Sponsored by Caucus Member Representative Bobby Cox, the legislation (effective 60 days after the Governor’s approval) will remove the limitation on the number of apprentice hunting licenses that a person may purchase. Currently, individuals are prohibited from purchasing more than one apprentice hunting license. As an important tool for recruiting novice hunters, apprentice licenses provide newcomers with an opportunity to hunt on a “try-before-you-buy” basis under the supervision of an experienced and licensed hunter.
“I’m proud that this important bill for recruiting the next generation of hunters was signed into law, and I would like to thank my colleagues in the Caucus for supporting the legislation,” said Rep. Bobby Cox.

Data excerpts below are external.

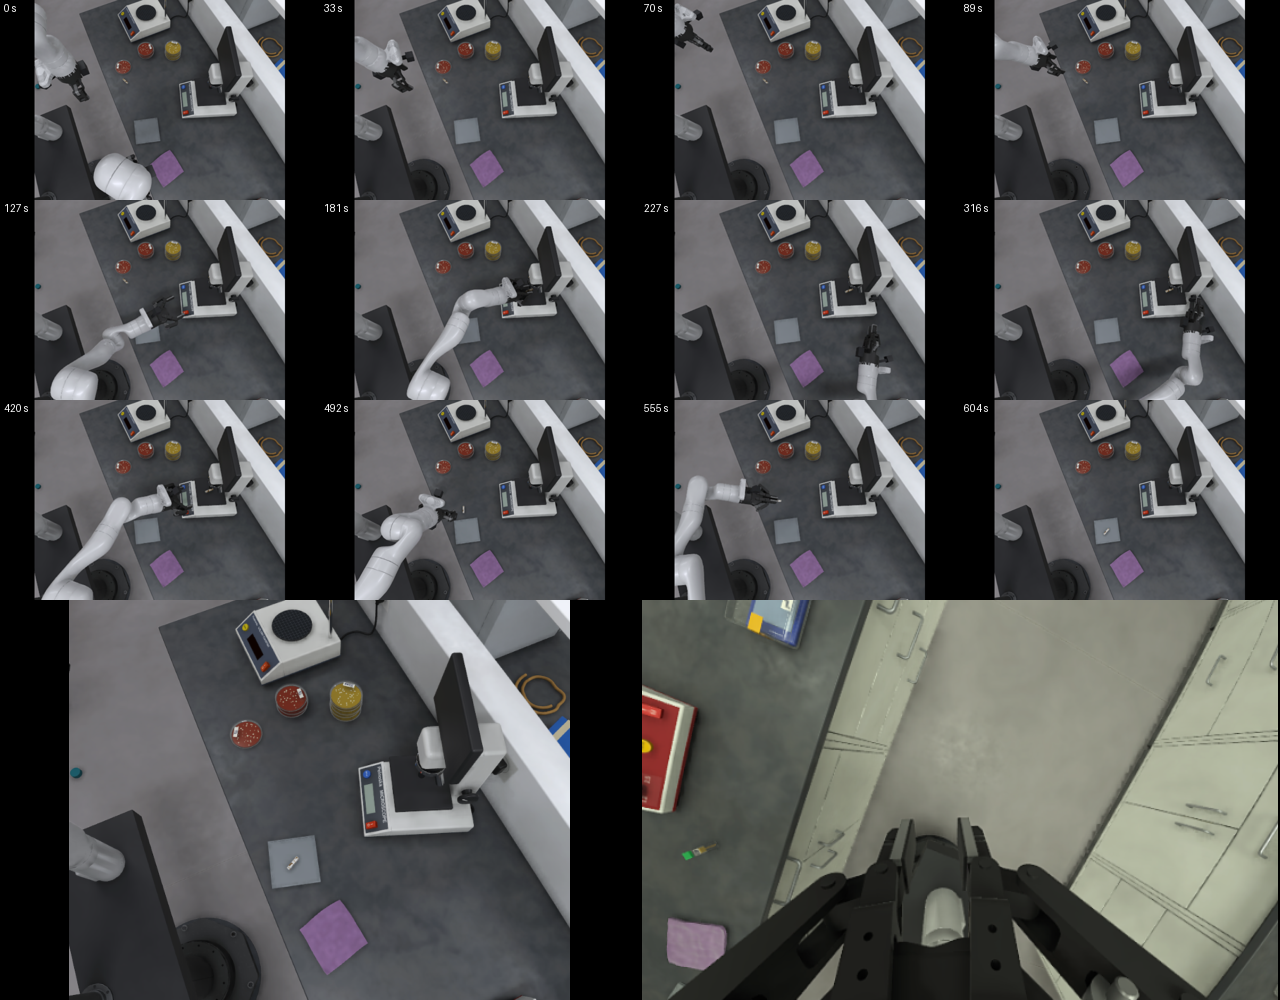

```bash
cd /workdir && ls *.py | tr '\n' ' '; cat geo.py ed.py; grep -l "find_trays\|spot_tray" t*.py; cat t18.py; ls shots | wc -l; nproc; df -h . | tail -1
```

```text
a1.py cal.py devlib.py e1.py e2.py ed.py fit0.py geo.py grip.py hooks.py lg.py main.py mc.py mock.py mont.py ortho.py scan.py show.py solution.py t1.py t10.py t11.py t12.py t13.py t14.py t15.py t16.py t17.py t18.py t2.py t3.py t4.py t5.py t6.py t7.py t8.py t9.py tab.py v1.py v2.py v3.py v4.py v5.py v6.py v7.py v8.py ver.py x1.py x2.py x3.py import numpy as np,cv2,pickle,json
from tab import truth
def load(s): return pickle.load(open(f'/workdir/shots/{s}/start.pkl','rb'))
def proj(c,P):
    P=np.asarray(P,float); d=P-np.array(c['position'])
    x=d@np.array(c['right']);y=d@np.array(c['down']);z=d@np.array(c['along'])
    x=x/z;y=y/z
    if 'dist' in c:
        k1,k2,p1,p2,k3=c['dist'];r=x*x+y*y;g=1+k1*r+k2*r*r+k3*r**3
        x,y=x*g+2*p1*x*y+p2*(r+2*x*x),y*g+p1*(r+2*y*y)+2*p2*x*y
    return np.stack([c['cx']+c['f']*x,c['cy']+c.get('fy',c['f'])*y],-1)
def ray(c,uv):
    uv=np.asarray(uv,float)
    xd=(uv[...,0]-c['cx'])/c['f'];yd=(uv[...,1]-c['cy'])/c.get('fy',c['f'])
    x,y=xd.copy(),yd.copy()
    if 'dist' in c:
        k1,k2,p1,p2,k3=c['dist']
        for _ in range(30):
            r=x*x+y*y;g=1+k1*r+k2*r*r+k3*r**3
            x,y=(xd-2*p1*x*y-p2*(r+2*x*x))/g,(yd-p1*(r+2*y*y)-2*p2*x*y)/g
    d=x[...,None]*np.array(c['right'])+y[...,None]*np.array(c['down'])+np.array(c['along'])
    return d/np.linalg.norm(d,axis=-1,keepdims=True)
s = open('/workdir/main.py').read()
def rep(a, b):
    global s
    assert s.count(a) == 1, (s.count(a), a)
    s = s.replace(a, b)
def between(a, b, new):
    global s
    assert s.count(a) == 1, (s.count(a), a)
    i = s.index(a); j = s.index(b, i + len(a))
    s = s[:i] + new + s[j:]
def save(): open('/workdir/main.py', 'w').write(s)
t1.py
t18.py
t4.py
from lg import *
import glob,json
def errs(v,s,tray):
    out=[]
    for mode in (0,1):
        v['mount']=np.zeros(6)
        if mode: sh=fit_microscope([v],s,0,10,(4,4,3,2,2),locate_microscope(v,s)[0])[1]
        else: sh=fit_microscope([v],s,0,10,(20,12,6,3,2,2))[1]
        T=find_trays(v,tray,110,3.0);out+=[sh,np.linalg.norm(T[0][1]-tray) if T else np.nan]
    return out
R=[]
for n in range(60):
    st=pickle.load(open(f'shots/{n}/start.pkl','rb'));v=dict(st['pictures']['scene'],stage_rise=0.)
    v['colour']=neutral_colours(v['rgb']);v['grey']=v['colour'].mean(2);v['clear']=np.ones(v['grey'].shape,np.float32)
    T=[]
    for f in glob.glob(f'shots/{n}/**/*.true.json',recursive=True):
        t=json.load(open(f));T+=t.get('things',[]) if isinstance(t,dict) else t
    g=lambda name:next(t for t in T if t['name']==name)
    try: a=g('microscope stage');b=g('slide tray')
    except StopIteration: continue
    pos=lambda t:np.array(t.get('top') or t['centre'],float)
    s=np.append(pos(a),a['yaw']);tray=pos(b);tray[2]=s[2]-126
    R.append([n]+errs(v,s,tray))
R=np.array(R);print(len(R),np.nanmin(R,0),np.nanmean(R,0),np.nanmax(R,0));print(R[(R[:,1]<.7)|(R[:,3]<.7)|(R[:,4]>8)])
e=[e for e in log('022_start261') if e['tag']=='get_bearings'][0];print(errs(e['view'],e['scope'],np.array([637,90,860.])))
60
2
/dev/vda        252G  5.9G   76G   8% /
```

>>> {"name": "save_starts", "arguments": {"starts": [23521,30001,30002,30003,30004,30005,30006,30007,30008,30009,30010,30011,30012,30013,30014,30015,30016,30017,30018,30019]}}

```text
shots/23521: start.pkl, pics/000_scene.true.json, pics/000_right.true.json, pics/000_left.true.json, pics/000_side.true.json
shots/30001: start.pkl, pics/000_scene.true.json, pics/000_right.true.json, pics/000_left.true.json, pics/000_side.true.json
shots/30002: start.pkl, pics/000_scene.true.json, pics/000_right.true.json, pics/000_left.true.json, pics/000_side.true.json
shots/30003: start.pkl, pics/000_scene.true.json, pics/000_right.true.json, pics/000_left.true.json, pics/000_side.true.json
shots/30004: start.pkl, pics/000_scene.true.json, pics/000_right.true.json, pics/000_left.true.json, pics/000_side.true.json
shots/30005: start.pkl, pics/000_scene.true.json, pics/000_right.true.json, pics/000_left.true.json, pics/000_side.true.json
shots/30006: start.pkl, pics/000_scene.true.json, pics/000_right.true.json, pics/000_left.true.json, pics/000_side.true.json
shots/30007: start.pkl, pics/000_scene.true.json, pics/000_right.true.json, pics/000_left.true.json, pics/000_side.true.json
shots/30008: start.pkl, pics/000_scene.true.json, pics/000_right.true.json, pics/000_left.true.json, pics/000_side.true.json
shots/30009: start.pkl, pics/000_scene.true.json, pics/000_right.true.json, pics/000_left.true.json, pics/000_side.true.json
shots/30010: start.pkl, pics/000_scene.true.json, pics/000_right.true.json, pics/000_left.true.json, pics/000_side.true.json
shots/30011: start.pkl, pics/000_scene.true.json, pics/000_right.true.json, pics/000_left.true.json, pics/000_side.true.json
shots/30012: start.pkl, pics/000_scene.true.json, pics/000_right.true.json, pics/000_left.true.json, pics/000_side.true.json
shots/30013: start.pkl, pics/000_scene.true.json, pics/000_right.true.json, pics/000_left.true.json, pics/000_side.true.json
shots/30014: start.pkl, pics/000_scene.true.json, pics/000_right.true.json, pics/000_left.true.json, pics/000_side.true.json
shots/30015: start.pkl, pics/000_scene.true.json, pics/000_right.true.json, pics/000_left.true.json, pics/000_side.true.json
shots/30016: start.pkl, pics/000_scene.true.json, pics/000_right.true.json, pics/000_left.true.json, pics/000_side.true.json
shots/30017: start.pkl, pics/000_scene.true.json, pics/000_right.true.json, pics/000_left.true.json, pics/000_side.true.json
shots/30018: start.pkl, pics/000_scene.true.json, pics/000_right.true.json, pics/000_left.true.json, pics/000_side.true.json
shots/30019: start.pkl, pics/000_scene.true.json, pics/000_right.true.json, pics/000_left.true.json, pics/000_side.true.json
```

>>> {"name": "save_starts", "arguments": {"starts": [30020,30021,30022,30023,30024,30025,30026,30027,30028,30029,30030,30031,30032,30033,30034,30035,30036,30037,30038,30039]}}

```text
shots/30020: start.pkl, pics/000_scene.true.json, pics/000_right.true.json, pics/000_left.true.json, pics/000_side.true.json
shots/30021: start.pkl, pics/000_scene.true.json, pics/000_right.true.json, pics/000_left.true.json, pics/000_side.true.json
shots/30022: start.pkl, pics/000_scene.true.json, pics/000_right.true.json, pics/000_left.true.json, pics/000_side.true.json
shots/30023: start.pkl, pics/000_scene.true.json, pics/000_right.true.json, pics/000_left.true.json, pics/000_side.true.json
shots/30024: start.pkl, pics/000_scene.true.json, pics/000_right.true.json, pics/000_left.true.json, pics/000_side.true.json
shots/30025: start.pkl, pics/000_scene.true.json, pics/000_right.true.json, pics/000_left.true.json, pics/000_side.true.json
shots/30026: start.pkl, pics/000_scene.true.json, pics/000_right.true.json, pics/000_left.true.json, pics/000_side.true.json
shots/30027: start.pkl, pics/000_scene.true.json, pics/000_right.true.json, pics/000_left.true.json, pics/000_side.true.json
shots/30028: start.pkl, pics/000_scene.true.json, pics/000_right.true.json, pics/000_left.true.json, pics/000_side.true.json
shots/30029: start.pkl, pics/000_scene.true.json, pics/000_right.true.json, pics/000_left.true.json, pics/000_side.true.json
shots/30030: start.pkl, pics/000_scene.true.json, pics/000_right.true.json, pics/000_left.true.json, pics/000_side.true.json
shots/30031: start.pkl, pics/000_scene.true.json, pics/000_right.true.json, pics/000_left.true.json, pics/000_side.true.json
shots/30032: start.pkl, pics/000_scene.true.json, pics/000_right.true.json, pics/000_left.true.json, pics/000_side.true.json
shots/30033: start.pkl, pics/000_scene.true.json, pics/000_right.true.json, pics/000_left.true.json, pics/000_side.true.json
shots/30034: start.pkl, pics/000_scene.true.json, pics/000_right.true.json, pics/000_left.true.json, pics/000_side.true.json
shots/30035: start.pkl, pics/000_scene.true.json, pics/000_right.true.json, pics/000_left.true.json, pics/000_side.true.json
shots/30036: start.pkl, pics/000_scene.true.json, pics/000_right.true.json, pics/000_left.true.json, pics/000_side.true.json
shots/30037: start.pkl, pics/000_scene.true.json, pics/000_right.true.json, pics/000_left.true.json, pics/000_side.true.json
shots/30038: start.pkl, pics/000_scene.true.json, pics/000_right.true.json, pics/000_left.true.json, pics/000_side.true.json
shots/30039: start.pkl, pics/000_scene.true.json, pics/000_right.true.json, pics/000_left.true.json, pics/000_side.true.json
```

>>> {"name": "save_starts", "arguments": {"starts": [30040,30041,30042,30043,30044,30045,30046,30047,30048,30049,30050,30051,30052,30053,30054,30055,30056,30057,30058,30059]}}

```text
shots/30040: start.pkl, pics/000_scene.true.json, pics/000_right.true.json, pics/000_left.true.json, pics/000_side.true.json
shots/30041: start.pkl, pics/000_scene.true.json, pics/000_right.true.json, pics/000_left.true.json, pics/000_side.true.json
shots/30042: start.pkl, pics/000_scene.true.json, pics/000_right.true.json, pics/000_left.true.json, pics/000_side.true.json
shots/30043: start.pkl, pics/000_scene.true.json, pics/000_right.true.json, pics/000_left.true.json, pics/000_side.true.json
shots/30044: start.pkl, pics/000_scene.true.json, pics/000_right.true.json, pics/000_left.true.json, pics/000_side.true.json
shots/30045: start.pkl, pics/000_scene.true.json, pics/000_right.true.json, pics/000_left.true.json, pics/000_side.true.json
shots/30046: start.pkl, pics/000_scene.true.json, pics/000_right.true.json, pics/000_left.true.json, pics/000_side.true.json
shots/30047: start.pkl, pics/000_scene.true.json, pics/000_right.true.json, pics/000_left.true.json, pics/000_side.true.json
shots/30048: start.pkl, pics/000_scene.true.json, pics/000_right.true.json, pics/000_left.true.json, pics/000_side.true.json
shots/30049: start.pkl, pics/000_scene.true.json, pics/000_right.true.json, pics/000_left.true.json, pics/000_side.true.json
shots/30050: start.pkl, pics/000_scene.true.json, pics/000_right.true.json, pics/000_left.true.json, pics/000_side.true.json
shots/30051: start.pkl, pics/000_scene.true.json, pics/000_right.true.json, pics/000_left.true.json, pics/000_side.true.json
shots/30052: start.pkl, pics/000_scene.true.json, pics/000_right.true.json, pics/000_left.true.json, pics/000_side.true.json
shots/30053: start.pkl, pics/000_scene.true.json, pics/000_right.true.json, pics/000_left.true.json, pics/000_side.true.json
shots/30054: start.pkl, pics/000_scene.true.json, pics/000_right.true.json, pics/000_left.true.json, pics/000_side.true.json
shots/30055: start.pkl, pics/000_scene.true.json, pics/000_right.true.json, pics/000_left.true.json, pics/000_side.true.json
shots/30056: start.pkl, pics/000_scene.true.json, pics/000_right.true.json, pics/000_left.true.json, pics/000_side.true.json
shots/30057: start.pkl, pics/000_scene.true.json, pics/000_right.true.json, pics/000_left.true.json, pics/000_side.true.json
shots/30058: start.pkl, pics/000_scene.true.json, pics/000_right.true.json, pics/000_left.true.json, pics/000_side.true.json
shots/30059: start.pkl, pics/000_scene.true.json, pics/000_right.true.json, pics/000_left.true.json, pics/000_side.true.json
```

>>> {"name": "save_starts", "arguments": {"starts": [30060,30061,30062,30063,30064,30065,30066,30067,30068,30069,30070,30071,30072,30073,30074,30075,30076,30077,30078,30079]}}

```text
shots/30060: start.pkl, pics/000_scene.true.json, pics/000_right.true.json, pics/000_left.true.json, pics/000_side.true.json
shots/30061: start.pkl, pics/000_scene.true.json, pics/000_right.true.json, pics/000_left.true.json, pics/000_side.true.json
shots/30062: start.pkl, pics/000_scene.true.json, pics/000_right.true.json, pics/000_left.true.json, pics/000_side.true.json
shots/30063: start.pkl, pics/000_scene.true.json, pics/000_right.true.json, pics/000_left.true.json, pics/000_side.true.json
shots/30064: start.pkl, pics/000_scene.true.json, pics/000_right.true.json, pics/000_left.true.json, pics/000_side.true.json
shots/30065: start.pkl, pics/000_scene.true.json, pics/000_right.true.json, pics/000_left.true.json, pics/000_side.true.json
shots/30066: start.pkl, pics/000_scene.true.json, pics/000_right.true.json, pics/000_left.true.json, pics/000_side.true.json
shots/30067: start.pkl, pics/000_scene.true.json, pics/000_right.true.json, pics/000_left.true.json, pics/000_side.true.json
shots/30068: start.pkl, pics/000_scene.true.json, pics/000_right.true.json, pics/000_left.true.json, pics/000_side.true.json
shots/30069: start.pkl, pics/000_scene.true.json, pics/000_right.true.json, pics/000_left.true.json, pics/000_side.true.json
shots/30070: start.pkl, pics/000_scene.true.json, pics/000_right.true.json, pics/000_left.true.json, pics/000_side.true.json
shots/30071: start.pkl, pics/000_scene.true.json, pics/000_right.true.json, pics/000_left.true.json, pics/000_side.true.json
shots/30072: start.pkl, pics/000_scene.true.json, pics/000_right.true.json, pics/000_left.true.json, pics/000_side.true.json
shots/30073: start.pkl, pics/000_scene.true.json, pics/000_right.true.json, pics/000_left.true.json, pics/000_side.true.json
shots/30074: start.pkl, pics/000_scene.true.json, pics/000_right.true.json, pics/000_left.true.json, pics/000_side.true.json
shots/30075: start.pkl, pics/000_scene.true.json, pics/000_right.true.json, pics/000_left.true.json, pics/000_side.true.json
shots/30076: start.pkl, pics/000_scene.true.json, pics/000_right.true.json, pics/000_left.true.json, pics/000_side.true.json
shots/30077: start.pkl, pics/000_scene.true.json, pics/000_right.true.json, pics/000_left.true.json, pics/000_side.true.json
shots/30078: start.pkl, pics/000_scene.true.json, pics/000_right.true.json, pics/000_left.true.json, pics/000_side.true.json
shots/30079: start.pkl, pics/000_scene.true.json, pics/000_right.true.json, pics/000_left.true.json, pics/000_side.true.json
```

CSF would again like to express our sincere appreciation to the members of the Caucus, particularly Senator Chip Campsen and Representative Bobby Cox for their work championing this important legislation.
California Governor Newsom Issues 30×30 Executive Order
On October 7, California Governor Gavin Newsom released a “30×30” Executive Order directing the California Natural Resources Agency to conserve 30% of California’s lands and coastal waters by the year 2030.
The release of the Executive Order follows on the heels of a similar policy that failed in the State Legislature during the 2020 session, Assembly Bill 3030 (AB 3030). The Congressional Sportsmen’s Foundation (CSF) took an “oppose unless amended” position on the legislation throughout the session because of concerns that the bill’s broad sweeping language could result in unnecessary and potentially unintended closures to hunting and fishing access.
The Executive Order addressed many of the concerns and included key proposed amendments from the hunting and fishing community that AB 3030 lacked. The Executive Order calls for “conserving” rather than ambiguously “protecting” lands and waters, it provides for a diverse stakeholder engagement process which includes participation of hunting and fishing organizations, and it requires a baseline assessment of its currently protected lands. The hunting community issued a statement recognizing Governor Newsom’s inclusion of these sportsmen’s priorities and confirming our community’s dedication to conserving California’s natural resources for the enjoyment of all outdoor enthusiasts for generations to come.
When conservation becomes preservation, the hunting and fishing community is often the first to be adversely affected through diminished access resulting from closures, despite being the largest financial contributors to state-based conservation efforts. CSF remains committed to protecting Californians’ ability to hunt and fish and will be actively engaged in the stakeholder process to develop and implement the regulatory framework of 30×30 in the Golden State.